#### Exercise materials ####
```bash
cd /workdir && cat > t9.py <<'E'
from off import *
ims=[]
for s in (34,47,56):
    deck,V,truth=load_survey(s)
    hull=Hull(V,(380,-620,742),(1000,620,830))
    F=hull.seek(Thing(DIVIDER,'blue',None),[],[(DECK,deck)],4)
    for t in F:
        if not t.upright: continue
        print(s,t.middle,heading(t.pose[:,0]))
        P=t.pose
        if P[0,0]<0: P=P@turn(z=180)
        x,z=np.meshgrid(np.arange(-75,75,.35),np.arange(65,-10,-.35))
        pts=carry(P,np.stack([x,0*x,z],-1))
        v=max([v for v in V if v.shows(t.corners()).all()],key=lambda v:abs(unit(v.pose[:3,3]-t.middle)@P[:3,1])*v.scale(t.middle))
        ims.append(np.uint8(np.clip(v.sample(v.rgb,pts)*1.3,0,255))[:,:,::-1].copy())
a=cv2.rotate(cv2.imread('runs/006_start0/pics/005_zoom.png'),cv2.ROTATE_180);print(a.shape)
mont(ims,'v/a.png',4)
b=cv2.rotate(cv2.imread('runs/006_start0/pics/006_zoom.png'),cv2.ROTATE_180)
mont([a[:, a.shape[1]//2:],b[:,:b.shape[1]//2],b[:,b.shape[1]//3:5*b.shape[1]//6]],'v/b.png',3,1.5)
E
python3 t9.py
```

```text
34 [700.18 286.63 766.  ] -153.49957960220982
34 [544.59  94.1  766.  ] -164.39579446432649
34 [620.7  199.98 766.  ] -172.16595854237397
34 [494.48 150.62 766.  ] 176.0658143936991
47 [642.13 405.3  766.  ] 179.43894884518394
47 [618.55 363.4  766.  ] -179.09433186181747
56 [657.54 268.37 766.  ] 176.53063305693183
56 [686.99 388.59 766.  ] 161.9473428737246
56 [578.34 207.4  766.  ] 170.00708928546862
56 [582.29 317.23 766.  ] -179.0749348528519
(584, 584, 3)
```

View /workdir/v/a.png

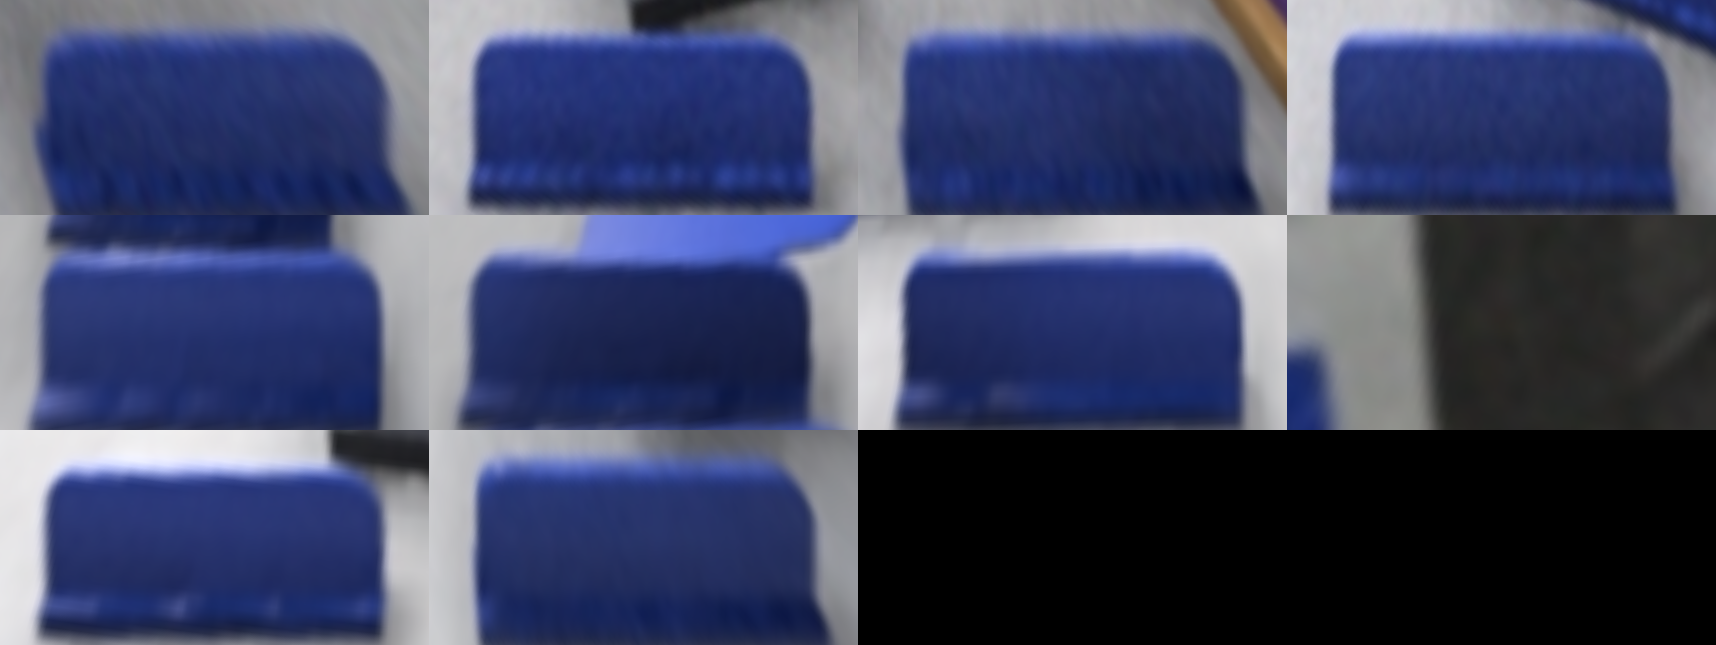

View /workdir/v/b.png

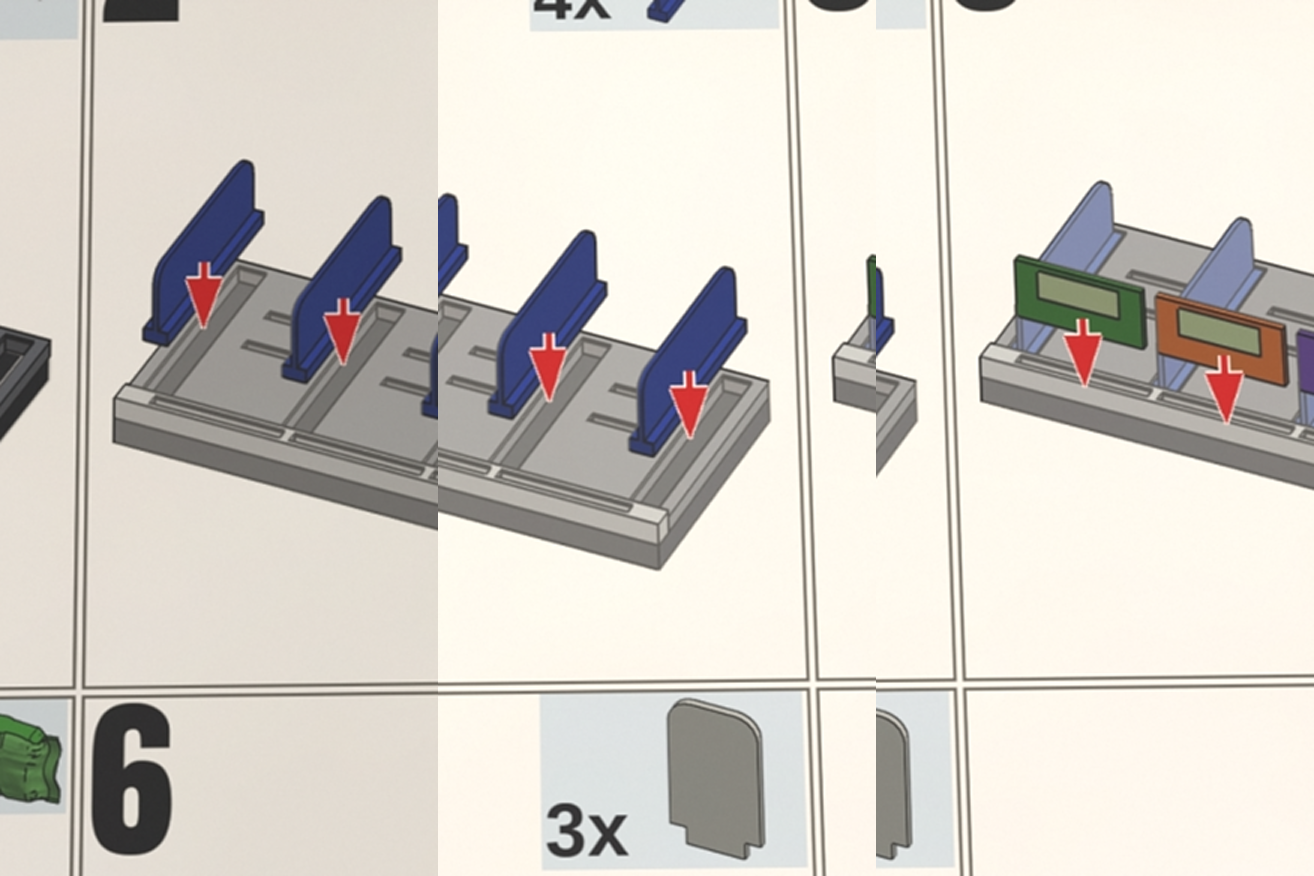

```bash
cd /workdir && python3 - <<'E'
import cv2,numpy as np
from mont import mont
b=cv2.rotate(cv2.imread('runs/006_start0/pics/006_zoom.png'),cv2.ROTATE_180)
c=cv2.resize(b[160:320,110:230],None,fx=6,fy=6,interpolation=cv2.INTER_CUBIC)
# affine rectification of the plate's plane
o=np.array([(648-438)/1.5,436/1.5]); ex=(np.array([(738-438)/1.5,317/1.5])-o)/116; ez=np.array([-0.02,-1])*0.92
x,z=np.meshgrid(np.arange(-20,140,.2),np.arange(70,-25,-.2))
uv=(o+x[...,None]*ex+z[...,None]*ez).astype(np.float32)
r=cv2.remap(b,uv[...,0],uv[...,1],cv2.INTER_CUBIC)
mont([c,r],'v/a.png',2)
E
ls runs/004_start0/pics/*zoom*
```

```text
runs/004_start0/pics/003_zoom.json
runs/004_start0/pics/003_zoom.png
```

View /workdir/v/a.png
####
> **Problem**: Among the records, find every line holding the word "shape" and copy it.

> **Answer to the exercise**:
a=cv2.rotate(cv2.imread('runs/006_start0/pics/005_zoom.png'),cv2.ROTATE_180);print(a.shape)
mont([a[:, a.shape[1]//2:],b[:,:b.shape[1]//2],b[:,b.shape[1]//3:5*b.shape[1]//6]],'v/b.png',3,1.5)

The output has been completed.